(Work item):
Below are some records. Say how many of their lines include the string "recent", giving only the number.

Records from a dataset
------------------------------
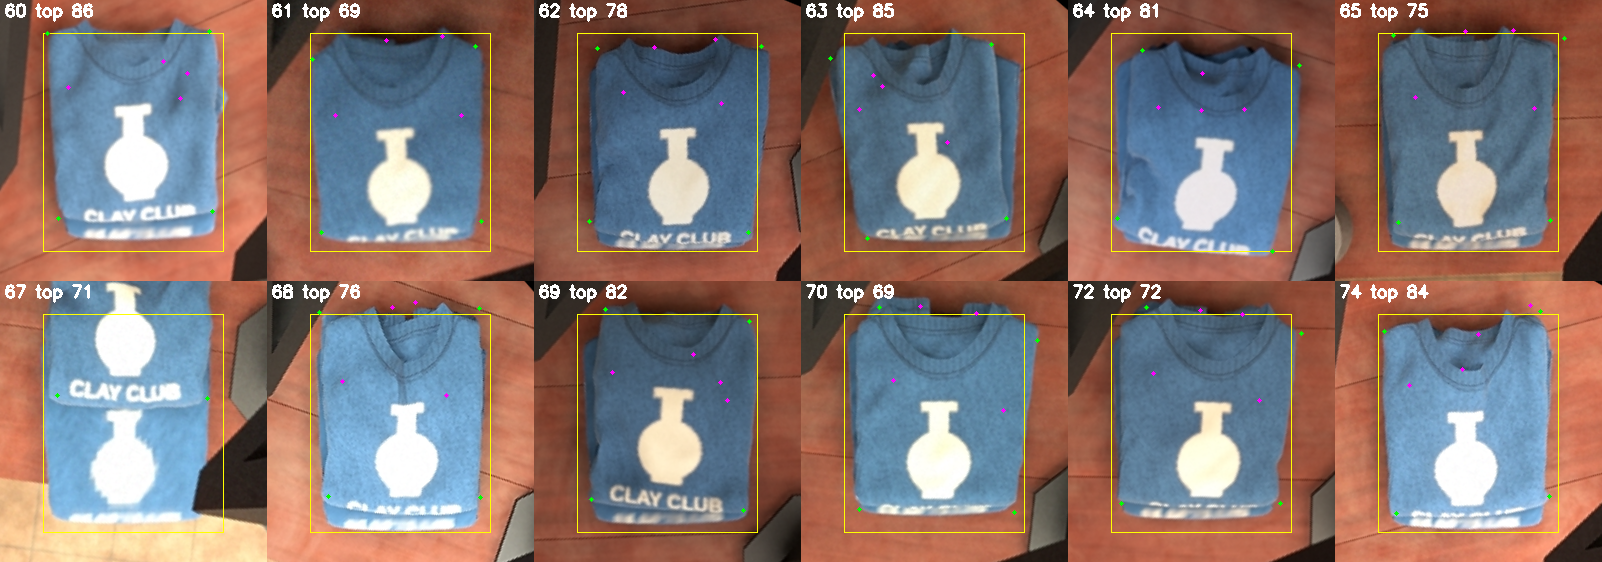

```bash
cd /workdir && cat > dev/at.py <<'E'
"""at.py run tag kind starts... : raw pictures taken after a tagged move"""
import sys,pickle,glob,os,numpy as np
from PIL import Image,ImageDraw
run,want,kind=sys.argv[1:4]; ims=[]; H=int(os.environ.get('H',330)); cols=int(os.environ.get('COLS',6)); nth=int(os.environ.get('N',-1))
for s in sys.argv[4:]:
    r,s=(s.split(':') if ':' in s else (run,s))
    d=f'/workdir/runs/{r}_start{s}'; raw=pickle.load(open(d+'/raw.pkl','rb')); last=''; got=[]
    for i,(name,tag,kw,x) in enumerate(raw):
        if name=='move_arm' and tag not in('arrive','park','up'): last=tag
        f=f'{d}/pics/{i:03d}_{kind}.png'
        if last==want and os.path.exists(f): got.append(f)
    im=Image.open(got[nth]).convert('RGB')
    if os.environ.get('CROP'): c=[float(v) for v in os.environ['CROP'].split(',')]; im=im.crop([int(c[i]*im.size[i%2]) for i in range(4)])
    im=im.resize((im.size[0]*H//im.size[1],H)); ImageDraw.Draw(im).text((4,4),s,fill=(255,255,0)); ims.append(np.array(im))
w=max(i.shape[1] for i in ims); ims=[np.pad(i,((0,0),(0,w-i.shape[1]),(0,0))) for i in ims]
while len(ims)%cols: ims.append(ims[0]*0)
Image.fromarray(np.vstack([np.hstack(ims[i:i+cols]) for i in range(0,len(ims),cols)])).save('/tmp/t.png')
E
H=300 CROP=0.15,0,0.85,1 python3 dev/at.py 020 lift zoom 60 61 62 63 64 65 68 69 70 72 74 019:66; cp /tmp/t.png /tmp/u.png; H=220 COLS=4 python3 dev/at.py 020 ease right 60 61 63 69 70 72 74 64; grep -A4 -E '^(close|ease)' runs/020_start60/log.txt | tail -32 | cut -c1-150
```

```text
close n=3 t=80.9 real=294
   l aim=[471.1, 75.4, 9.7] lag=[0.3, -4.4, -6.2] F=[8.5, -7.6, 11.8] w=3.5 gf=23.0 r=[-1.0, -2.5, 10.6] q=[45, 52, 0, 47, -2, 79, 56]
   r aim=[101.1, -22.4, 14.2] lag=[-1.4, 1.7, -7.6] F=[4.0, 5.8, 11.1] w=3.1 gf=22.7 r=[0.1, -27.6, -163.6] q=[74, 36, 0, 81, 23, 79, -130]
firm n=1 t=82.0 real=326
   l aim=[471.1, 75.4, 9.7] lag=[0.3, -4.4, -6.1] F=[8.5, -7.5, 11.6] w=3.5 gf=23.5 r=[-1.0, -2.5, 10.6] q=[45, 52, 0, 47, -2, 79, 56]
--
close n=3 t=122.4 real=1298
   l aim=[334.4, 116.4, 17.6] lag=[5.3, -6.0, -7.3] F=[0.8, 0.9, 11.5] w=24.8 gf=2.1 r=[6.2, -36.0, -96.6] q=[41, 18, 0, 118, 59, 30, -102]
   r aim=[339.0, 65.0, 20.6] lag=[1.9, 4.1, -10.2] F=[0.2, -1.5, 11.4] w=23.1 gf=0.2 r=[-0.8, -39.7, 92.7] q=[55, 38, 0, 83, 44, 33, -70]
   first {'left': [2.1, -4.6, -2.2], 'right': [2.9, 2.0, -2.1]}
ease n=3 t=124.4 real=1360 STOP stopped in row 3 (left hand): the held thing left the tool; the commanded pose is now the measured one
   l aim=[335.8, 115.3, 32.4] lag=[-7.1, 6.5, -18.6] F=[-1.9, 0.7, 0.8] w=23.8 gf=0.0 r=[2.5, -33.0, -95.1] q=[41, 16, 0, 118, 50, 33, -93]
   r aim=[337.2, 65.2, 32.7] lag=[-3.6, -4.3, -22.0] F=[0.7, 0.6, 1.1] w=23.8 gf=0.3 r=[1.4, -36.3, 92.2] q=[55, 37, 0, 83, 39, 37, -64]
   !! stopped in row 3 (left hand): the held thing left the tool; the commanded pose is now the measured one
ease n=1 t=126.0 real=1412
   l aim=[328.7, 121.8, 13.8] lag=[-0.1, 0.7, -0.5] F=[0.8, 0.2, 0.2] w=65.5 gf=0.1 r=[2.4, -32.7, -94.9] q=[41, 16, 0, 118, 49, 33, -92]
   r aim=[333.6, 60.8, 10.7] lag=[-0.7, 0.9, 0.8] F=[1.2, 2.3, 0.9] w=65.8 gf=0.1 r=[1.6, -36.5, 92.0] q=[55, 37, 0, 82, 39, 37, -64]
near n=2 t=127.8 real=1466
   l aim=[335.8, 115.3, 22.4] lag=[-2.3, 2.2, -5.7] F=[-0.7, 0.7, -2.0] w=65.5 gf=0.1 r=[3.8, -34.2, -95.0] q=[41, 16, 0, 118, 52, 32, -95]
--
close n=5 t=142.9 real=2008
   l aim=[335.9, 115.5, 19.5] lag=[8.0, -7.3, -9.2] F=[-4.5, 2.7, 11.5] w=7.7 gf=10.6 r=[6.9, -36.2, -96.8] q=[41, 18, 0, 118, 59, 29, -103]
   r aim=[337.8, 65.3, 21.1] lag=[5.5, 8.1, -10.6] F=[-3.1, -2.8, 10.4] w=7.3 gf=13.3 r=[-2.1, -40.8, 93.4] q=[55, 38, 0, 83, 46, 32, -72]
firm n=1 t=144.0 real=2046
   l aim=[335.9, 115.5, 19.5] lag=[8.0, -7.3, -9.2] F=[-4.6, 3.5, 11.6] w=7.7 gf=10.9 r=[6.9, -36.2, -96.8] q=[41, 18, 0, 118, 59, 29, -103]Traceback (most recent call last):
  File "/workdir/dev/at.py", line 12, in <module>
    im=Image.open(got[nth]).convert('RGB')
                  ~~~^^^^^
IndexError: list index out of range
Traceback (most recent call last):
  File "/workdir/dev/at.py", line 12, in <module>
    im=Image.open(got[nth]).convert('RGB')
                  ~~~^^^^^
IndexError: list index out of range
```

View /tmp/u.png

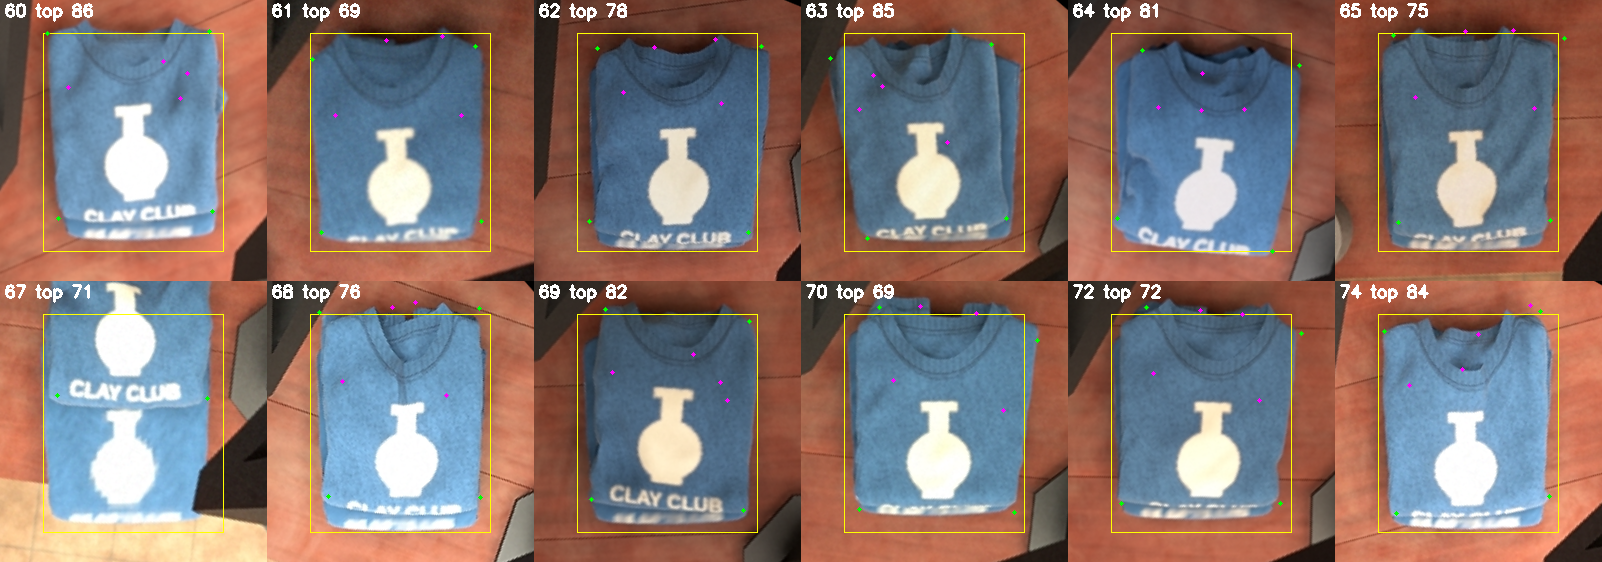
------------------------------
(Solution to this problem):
2